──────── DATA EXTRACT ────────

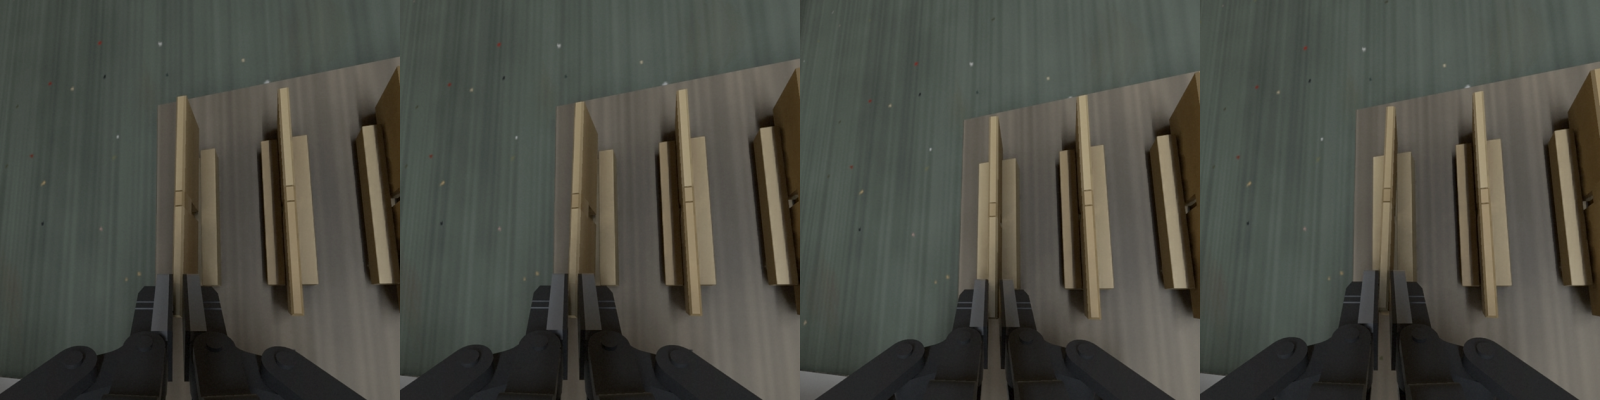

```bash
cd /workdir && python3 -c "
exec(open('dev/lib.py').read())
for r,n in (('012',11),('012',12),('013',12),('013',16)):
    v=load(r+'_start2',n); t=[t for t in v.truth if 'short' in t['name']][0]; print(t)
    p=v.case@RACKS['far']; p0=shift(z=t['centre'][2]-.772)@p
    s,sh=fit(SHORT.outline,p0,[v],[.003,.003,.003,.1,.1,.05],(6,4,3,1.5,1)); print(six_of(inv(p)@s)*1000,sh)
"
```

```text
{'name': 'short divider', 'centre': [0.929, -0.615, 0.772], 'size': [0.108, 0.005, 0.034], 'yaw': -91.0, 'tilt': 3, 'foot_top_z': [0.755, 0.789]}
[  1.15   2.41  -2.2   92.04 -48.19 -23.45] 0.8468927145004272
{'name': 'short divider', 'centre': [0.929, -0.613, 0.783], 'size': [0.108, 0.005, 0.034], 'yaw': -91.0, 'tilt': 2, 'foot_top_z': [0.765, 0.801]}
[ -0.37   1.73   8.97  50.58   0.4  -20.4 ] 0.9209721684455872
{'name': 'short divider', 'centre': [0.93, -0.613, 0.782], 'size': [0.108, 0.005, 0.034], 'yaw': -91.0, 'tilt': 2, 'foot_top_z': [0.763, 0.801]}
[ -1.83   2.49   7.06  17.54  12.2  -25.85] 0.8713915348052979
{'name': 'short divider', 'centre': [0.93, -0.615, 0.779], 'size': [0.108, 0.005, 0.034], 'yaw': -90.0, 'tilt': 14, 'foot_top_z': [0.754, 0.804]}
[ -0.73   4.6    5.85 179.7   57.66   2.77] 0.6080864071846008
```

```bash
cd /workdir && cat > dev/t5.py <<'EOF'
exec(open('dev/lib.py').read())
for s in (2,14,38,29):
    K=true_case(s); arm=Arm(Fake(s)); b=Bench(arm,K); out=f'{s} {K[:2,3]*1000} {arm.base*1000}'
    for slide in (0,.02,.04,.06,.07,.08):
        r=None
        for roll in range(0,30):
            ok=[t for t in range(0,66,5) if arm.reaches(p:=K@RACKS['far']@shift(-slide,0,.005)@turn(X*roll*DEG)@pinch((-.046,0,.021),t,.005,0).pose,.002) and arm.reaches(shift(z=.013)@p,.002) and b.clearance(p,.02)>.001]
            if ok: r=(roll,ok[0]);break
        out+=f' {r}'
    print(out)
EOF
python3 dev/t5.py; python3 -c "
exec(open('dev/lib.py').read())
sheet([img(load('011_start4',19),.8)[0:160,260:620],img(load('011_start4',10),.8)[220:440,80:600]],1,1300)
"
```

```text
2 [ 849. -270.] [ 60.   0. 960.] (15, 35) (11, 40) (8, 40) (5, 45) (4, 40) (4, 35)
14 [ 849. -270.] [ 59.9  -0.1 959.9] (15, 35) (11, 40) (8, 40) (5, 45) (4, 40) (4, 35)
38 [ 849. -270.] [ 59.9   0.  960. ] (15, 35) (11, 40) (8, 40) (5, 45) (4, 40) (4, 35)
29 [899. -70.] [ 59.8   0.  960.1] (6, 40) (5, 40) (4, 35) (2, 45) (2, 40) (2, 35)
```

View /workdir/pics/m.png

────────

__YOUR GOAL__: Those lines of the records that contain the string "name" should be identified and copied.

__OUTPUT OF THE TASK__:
    v=load(r+'_start2',n); t=[t for t in v.truth if 'short' in t['name']][0]; print(t)
{'name': 'short divider', 'centre': [0.929, -0.615, 0.772], 'size': [0.108, 0.005, 0.034], 'yaw': -91.0, 'tilt': 3, 'foot_top_z': [0.755, 0.789]}
{'name': 'short divider', 'centre': [0.929, -0.613, 0.783], 'size': [0.108, 0.005, 0.034], 'yaw': -91.0, 'tilt': 2, 'foot_top_z': [0.765, 0.801]}
{'name': 'short divider', 'centre': [0.93, -0.613, 0.782], 'size': [0.108, 0.005, 0.034], 'yaw': -91.0, 'tilt': 2, 'foot_top_z': [0.763, 0.801]}
{'name': 'short divider', 'centre': [0.93, -0.615, 0.779], 'size': [0.108, 0.005, 0.034], 'yaw': -90.0, 'tilt': 14, 'foot_top_z': [0.754, 0.804]}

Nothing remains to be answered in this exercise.